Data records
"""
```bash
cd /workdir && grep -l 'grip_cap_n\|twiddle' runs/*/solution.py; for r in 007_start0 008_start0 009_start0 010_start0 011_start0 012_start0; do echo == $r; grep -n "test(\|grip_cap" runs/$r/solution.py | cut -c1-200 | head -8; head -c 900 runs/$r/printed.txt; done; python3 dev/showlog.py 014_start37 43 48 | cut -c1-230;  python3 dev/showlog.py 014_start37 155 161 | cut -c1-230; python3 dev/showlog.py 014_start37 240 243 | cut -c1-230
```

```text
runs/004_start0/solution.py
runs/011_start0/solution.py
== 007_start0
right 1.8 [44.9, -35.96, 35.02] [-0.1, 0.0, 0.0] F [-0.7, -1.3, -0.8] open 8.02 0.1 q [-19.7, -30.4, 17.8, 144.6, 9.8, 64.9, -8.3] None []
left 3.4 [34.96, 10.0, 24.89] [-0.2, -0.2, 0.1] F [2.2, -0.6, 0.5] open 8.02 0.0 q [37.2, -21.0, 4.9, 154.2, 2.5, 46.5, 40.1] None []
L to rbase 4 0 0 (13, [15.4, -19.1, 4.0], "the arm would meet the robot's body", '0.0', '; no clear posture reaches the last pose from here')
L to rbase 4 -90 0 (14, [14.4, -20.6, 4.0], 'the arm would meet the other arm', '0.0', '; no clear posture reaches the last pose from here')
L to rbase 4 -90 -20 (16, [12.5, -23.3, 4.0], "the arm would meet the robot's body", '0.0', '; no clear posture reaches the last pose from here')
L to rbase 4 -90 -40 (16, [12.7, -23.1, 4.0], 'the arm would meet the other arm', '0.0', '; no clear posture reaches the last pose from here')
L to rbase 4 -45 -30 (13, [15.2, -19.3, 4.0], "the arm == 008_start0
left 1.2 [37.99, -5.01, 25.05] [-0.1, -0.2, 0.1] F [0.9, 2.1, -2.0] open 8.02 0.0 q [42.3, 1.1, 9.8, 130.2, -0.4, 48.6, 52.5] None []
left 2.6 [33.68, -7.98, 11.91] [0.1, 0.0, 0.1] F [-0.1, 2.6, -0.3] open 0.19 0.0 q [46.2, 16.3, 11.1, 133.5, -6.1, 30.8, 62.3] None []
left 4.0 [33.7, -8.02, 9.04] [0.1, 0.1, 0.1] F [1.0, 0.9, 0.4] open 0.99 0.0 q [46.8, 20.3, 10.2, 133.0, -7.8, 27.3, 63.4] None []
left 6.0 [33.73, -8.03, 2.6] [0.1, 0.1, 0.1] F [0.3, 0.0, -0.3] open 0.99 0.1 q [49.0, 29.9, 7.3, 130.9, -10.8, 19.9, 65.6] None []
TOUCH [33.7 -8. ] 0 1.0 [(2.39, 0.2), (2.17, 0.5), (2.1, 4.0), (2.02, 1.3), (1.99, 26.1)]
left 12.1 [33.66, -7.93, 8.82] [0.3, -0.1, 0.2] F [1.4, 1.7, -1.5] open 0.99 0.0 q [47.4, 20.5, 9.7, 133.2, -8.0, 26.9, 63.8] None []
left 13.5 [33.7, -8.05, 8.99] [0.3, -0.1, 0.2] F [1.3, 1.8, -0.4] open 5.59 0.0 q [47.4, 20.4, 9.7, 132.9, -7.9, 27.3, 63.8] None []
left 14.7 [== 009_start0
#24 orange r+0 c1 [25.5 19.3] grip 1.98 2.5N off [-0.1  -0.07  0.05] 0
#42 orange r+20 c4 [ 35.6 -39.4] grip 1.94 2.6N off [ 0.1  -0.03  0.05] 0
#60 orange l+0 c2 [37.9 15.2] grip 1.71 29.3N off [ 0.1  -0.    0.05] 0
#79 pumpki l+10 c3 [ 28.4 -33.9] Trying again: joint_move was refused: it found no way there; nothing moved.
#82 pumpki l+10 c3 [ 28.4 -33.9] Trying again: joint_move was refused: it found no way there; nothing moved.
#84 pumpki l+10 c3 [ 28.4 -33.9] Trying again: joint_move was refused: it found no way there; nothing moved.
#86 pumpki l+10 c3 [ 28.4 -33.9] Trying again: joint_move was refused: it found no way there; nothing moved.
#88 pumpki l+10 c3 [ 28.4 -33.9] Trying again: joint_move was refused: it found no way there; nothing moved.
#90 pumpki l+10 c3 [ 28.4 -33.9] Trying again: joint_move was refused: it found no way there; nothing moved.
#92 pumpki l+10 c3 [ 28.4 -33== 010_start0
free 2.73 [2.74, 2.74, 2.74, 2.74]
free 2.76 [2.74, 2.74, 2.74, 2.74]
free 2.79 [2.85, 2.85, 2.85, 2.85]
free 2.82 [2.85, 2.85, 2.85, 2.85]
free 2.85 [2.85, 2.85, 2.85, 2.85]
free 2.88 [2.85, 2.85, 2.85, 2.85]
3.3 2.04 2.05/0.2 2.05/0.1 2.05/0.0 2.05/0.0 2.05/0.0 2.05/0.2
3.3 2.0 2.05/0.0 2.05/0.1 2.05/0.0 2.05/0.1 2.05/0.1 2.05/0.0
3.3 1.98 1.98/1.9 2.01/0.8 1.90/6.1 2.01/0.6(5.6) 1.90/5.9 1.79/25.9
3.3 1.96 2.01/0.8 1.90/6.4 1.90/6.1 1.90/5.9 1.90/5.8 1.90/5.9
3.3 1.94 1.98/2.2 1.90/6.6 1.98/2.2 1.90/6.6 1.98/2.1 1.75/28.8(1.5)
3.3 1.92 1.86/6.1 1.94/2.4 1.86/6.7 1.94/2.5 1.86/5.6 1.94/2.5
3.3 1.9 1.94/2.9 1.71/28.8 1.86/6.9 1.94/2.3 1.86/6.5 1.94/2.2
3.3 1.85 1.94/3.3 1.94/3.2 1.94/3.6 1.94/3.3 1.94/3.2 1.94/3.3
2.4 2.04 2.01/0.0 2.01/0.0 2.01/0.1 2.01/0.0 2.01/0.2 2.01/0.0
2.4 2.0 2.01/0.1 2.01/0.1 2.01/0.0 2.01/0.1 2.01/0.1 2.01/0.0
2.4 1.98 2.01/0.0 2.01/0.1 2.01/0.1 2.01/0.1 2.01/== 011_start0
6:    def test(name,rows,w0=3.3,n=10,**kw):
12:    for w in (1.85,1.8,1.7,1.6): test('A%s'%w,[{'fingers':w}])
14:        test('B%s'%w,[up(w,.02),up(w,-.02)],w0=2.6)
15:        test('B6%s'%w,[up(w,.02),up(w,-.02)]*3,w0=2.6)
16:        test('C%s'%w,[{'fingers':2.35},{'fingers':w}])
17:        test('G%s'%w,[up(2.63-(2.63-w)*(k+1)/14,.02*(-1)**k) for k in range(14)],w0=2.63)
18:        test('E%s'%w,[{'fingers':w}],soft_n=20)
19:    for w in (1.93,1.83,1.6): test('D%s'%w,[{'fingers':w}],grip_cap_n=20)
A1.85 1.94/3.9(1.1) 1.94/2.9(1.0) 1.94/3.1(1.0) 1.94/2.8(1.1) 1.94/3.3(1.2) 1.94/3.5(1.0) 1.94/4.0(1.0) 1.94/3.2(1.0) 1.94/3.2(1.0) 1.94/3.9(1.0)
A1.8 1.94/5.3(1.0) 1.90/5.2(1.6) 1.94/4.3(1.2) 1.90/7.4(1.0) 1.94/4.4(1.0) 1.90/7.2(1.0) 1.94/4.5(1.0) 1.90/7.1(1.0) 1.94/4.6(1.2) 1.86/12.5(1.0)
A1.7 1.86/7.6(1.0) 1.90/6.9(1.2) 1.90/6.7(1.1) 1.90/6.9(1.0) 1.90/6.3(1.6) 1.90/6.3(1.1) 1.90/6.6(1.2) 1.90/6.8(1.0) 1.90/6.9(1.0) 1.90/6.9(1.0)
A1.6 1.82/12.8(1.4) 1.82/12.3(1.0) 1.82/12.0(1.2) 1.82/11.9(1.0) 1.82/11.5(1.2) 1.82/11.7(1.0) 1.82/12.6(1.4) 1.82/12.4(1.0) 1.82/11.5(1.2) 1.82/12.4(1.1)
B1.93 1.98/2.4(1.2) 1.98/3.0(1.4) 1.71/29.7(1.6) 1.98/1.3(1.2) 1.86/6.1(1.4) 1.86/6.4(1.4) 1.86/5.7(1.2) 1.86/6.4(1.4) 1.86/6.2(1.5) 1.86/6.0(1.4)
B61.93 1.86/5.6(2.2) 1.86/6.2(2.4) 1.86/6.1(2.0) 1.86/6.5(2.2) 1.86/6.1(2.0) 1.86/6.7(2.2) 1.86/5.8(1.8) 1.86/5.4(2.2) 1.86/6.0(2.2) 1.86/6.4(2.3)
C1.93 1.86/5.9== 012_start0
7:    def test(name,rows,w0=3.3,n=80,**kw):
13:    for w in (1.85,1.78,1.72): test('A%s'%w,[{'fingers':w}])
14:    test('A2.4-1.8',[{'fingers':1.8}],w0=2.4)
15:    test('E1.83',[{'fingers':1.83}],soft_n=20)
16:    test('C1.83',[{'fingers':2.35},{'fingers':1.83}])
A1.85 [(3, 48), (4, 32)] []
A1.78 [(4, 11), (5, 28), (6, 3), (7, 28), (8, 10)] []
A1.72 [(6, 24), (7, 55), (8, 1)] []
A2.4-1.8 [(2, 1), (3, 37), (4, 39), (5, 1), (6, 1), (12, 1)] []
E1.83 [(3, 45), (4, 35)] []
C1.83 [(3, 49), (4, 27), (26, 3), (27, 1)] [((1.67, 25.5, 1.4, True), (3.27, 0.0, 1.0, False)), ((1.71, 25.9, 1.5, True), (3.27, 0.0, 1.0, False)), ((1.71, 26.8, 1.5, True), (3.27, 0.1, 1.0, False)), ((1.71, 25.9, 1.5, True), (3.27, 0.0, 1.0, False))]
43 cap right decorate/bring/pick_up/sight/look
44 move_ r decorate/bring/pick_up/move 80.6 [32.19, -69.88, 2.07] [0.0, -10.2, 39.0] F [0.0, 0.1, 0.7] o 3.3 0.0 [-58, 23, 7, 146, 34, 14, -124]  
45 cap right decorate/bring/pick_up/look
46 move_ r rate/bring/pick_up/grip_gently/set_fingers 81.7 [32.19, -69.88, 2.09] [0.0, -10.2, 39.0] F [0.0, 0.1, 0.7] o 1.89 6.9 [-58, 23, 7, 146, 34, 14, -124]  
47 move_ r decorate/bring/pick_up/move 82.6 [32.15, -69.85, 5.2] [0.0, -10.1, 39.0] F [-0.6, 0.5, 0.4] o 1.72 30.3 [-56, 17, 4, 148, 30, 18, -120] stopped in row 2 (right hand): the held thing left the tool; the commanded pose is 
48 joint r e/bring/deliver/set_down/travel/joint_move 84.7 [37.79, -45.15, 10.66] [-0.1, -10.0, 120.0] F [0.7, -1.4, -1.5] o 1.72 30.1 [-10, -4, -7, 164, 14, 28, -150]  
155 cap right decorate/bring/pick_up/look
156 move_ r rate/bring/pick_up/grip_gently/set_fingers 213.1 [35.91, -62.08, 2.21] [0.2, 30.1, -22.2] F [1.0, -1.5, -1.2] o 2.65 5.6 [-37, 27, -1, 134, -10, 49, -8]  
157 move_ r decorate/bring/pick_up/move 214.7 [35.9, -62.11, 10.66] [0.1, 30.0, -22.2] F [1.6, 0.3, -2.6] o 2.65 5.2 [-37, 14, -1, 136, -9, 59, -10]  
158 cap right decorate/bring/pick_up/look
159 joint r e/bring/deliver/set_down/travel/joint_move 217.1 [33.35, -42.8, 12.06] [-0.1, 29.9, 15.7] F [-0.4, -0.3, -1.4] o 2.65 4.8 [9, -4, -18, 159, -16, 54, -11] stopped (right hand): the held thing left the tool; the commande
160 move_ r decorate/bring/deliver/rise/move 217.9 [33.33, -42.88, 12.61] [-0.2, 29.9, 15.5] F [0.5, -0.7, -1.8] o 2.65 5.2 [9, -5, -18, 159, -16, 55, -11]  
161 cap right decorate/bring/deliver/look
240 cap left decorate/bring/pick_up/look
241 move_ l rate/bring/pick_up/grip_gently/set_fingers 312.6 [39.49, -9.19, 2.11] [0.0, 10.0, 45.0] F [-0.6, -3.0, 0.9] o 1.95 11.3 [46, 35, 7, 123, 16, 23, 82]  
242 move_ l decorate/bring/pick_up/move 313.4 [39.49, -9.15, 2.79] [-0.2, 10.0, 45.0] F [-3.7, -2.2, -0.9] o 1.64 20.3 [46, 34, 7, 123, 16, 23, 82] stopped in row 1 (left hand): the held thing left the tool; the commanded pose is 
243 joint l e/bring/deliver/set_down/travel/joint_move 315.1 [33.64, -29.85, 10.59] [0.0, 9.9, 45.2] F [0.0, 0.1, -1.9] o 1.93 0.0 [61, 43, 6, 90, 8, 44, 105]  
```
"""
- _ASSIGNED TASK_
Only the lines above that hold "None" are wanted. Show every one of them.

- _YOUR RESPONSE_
right 1.8 [44.9, -35.96, 35.02] [-0.1, 0.0, 0.0] F [-0.7, -1.3, -0.8] open 8.02 0.1 q [-19.7, -30.4, 17.8, 144.6, 9.8, 64.9, -8.3] None []
left 3.4 [34.96, 10.0, 24.89] [-0.2, -0.2, 0.1] F [2.2, -0.6, 0.5] open 8.02 0.0 q [37.2, -21.0, 4.9, 154.2, 2.5, 46.5, 40.1] None []
left 1.2 [37.99, -5.01, 25.05] [-0.1, -0.2, 0.1] F [0.9, 2.1, -2.0] open 8.02 0.0 q [42.3, 1.1, 9.8, 130.2, -0.4, 48.6, 52.5] None []
left 2.6 [33.68, -7.98, 11.91] [0.1, 0.0, 0.1] F [-0.1, 2.6, -0.3] open 0.19 0.0 q [46.2, 16.3, 11.1, 133.5, -6.1, 30.8, 62.3] None []
left 4.0 [33.7, -8.02, 9.04] [0.1, 0.1, 0.1] F [1.0, 0.9, 0.4] open 0.99 0.0 q [46.8, 20.3, 10.2, 133.0, -7.8, 27.3, 63.4] None []
left 6.0 [33.73, -8.03, 2.6] [0.1, 0.1, 0.1] F [0.3, 0.0, -0.3] open 0.99 0.1 q [49.0, 29.9, 7.3, 130.9, -10.8, 19.9, 65.6] None []
left 12.1 [33.66, -7.93, 8.82] [0.3, -0.1, 0.2] F [1.4, 1.7, -1.5] open 0.99 0.0 q [47.4, 20.5, 9.7, 133.2, -8.0, 26.9, 63.8] None []
left 13.5 [33.7, -8.05, 8.99] [0.3, -0.1, 0.2] F [1.3, 1.8, -0.4] open 5.59 0.0 q [47.4, 20.4, 9.7, 132.9, -7.9, 27.3, 63.8] None []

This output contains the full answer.